Visitare L’Iran È un’esperienza tanto più intensa, se a
farlo sono donne occidentali. Lo so perché ho viaggiato con loro: amiche di mia
moglie, un gruppo piccolo ma variegato, con passaporti italiano, francese,
croato, americano e brasiliano. Anche per noi mariti è stato un viaggio
straordinario, ma le donne erano in prima linea nell’affrontare le realtà più
controverse. Il velo obbligatorio non è un sacrificio da poco. Tant’è che
alcune iraniane più giovani e spregiudicate osano contestarlo. Altre, più
numerose, manifestano in privato la loro insofferenza. Al di là del simbolo di discriminazione
contro le donne, della sessuofobia dell’Islam nell’interpretazione che ne danno
i suoi leader contemporanei, c’è l’aspetto pratico. Appena le temperature
salgono quella stoffa in testa è un fardello, fa sudare sgradevolmente. Il velo
è stato un tema costante del viaggio: se si ha spirito di osservazione, diventa
un test sull’evoluzione della società iraniana. È obbligatorio, sì, ma in
pubblico. E ci sono tante versioni, dietro le quali emergono le personalità
delle donne. C’è chi lo porta nero e chi lo sceglie coloratissimo. C’è un modo
sottile di lasciarlo scivolare all’indietro scoprendo ampie ciocche di capelli
(tinte, appena uscite dal parrucchiere), finché mezza testa è “nuda”. Le donne
occidentali in Iran attirano l’attenzione. Curiosità, molta. Ostilità, poca e
rara, almeno nelle città che abbiamo attraversato: Kashan, Isfahan, Yazd,
Rayen, Shiraz. Non è solo per come portano il velo (generalmente sgargiante e
disordinato) che vengono osservate con sguardi stupiti e divertiti. C’è dell’altro
che può fare scalpore. È la presenza in pubblico, la gestualità, il modo di
parlare, la disinvoltura e i toni vivaci della voce, l’atteggiamento verso i
mariti. Da questo body language
traspare qualcosa che per noi è scontato e cioè sicurezza e autostima, uno
status sociale che è stato conquistato in America e in Europa ma non altrove.

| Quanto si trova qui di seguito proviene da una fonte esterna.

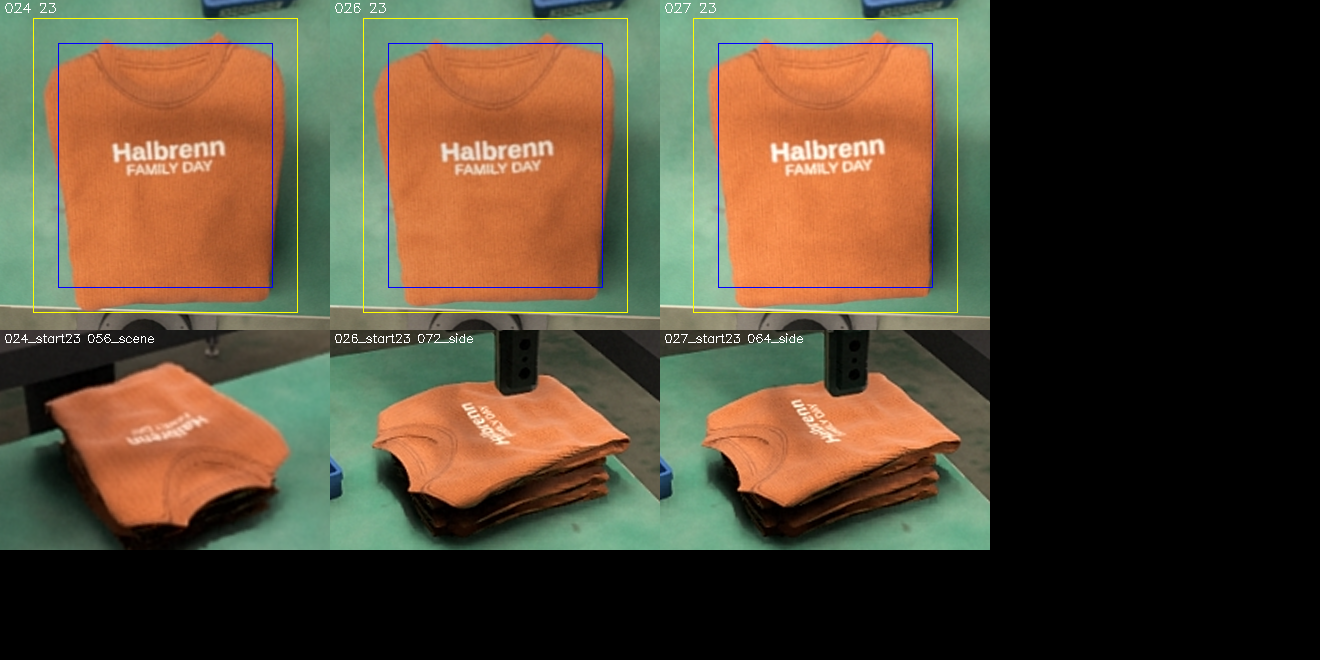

La varietà di atteggiamenti delle donne è molto ricca, in Iran, Ci è capitato
di trovarci in un ristorante a fianco di una lunga tavolata (anzi, un divano di
legno coperto di tappeti, dove si mangia accovacciati) che era solo femminile.
Con un po' di ginnastica linguistica – l’inglese non è molto diffuso – abbiamo
appreso che era un gruppo di professoresse in pensione, in gita turistica.
Variopinte, “discinte” nell’uso del velo, allegre, estroverse. Hanno animato il
nostro pranzo con le loro risate e gioia di vivere. Non bisogna credere che la
dittatura politica e l’oscurantismo religioso facciano dell’Iran una nazione
triste. Tutt’altro. Poi c’è la complicità femminile. Noi veniamo tagliati
fuori, allontanati, appena cominciano le confidenze. Tipico è il gesto
dell’iraniana che fa vedere all’italiana le sue foto su WhatsApp: “Guarda come
mi vesto a casa mia”. Seminude, senza velo, iper-sexy, così ce le hanno raccontate
a posteriori le nostre mogli ammesse nel cerchio delle rivelazioni. Lo
scollamento tra gli obblighi pubblici e le preferenze private è enorme,
mostruoso. Infine c’è Teheran, la megalopoli è un mondo a parte. Più grande di
New York, diversa dal resto dell’Iran così come New York non rappresenta
l’America. Passeggi sulle alture di Bame-Teheran, sopra i quartieri
residenziali della borghesia medio alta, e lì il velo è accessorio di lusso,
indossato in modo scanzonato, quasi lascivo, scivola con negligenza in uno
sfoggio di Hermés, Gucci, Ferragamo. Nei caffè letterari della capitale.
Affollati di giovani artiste, le teste si scoprono del tutto. Ma basta prendere
il metrò verso la Teheran bassa, i quartieri popolari, ed ecco riapparire le
donne in nero, Anche nella disinvolta capitale, il velo non è mai un dettaglio.
E’ un segnale per definire ciò che si è e, o si vuol essere.